Depuis quelque temps, il semble que la mode soit aux mouvements pour un retour au rattachement des monnaies à l’or.
Après septembre 2012 et l’épisode Suisse autour du texte « Sauvez l’or de la Suisse » qui prévoyait que la BNS constitue pour au moins 20% de ses actifs en or, les liens entre monnaie et or sont revenues sur le devant de la scène. C’est côté germanique cette fois que la question a été soulevée avec le souhait émis par l’ancien chef économiste de la Deutsche Bank de voir se constituer un euro-or. L’objectif est de se prémunir contre la politique monétaire de la BCE jugée trop accommodante.
Un ancien débat
Contre le pouvoir presque mystique qu’a l’or de frapper l’imagination, prenons le temps de la réflexion. Ces discussions, qui toutes questionnent le rôle de l’or dans la politique monétaire, rappellent la controverse historique opposant dans les décennies 1830 et 1840 la Currency School à la Banking school. La première voyait la nécessité d’adosser les billets en circulation à un stock d’or. Plus encline à concevoir la monnaie à travers un système de crédits sollicités par l’activité économique, la seconde rejetait ce lien univoque entre or et inflation et admettait une intrication entre activité économique et volume monétaire en circulation.
Au fondement de l’euro-or
On reconnaît bien là les termes essentiels des discussions récentes. Mettons-les à jours pour comprendre ce qu’ils recouvrent. Pour les tenants de la première thèse, il s’agit d’affirmer le contrôle mécanique de la monnaie en circulation dans l’économie à partir du contrôle d’une monnaie de premier rang (base monétaire émise par la banque centrale) de laquelle les unités monétaires circulantes dériveraient leur pouvoir d’achat. Selon ce schéma, pour éviter la multiplication irraisonnée de la monnaie en circulation source d’inflation, il suffirait d’arrimer la base monétaire à un bien rare et inspirant confiance : l’or. Dan ce cadre de compréhension, l’or constitue un refuge lorsque la monnaie officielle dégénère en monnaie de singe. Cela parce qu’il est une monnaie « réelle », alors que les pièces n’en sont que la duplication et les billets n’en sont que l’image « nominale ». Pour endiguer l’inflation et mettre un terme à la crise monétaire, il conviendrait d’adosser les engagements de la banque centrale à l’or et de conditionner l’émission de monnaie centrale à la détention d’or, en un mot de donner naissance à une monnaie-or.
Un regard moderne
Notre modernité permet d’y voir plus clair qu’à l’époque de la controverse britannique. Lorsque je perçois mon salaire, il m’est impossible d’exiger auprès de ma banque d’obtenir l’équivalent en or sonnant et trébuchant. Suis-je donc floué ? Il semble bien que non puisque je dispose d’un pouvoir d’achat, je peux acheter toute une gamme de marchandises. Donc, ce qui confère aux unités monétaires que je détiens un pouvoir économique, c’est non pas qu’elles dérivent d’une base première ou d’un métal précieux, mais qu’elles recouvrent une production. Il semble donc que la seconde thèse, initiée par la Banking School, soit bien plus réaliste.

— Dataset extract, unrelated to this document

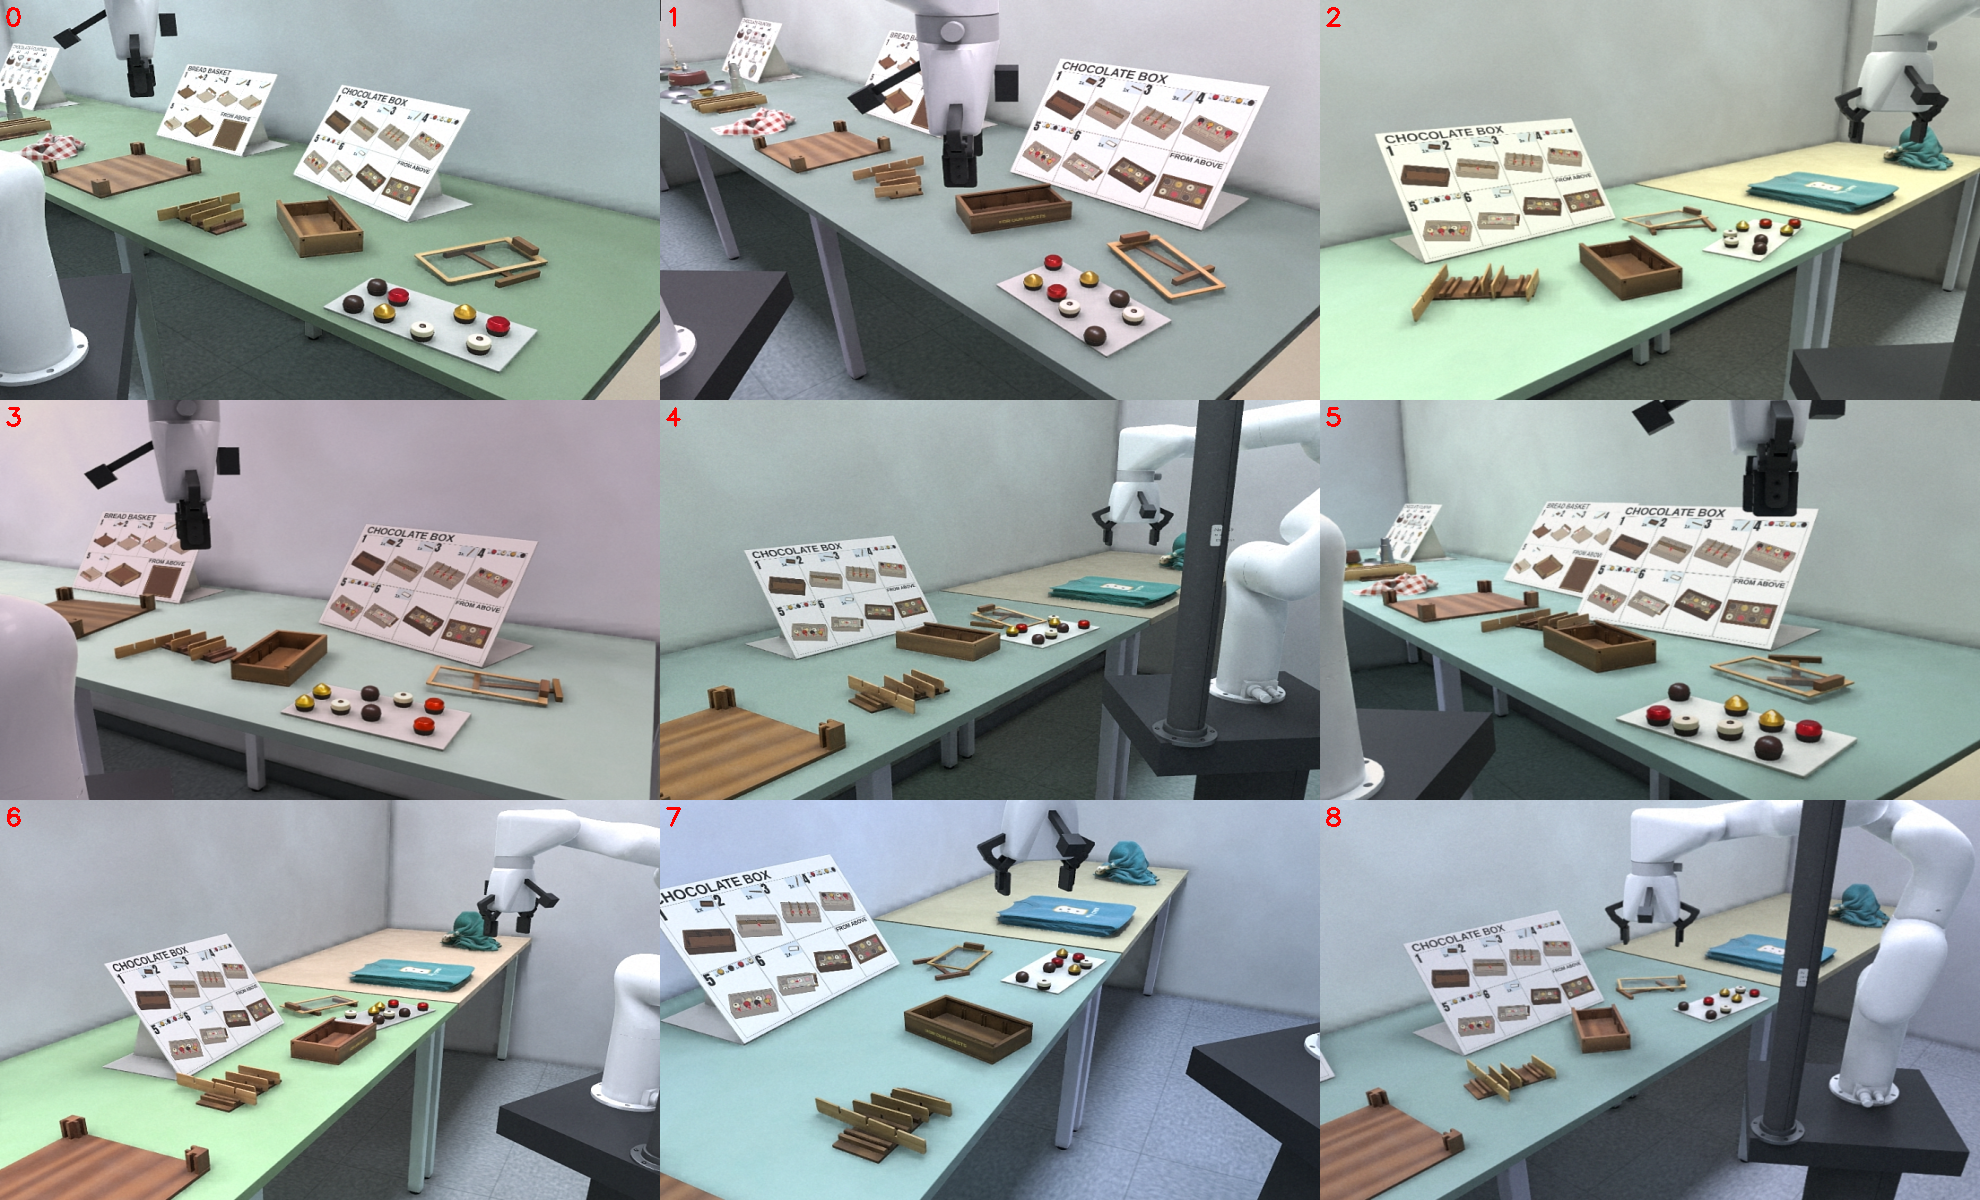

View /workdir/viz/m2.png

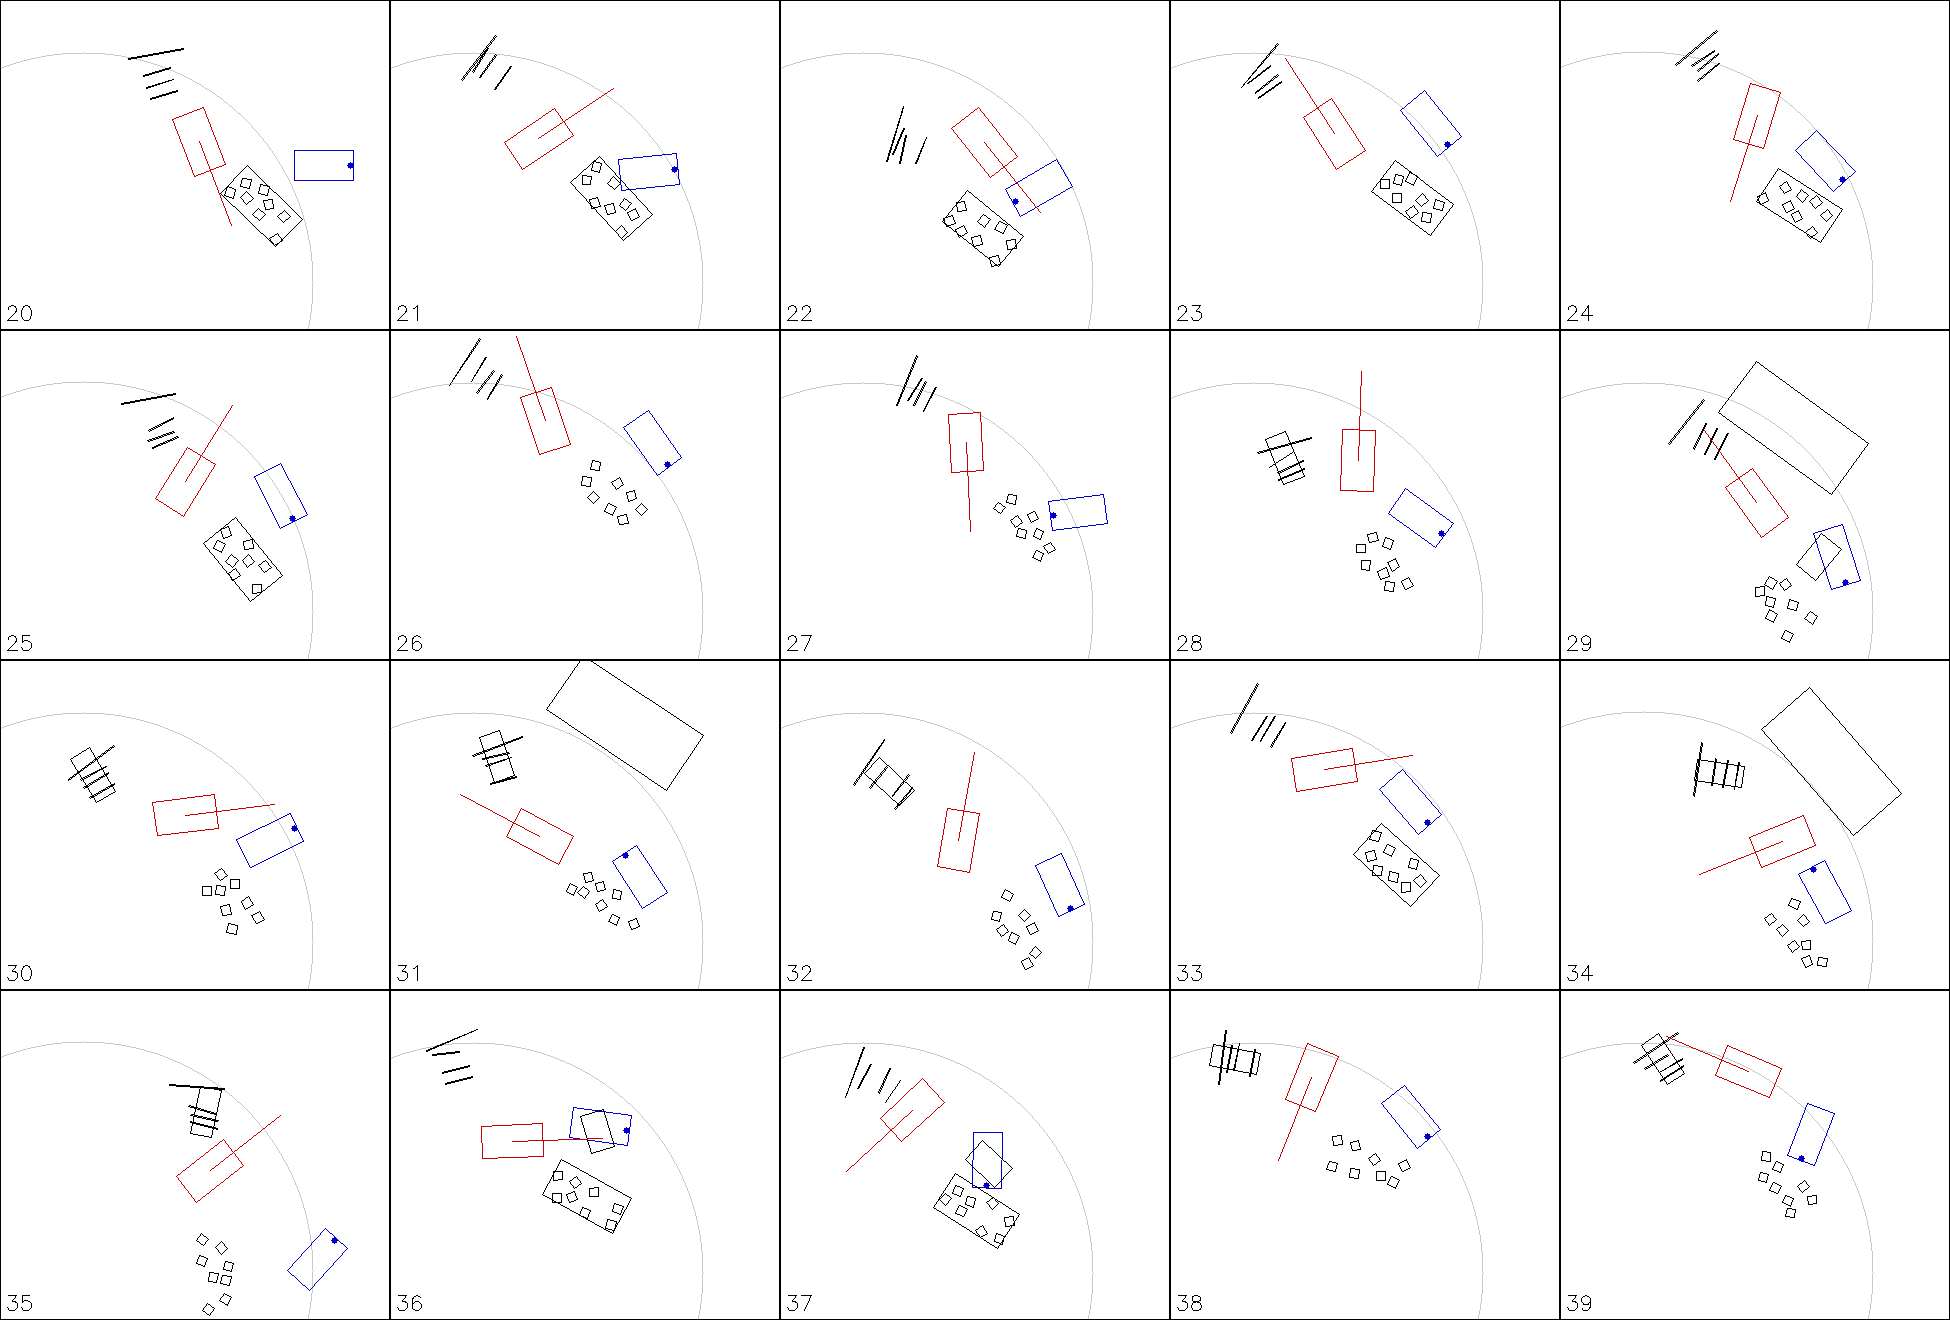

Ajoutons d’autre part que mon salaire ne tombe pas du ciel, il n’est pas parachuté par la banque centrale, il résulte de mon activité de production. C’est donc bien la production et non une hypothétique base monétaire qui importe. L’or n’est donc pas une assurance contre la décrépitude des monnaies et un euro-or serait inopérant. Ps : Notre raisonnement s’applique au niveau national, il est pleinement valide lorsque l’on élargit à l’international mais nécessite des développements supplémentaires.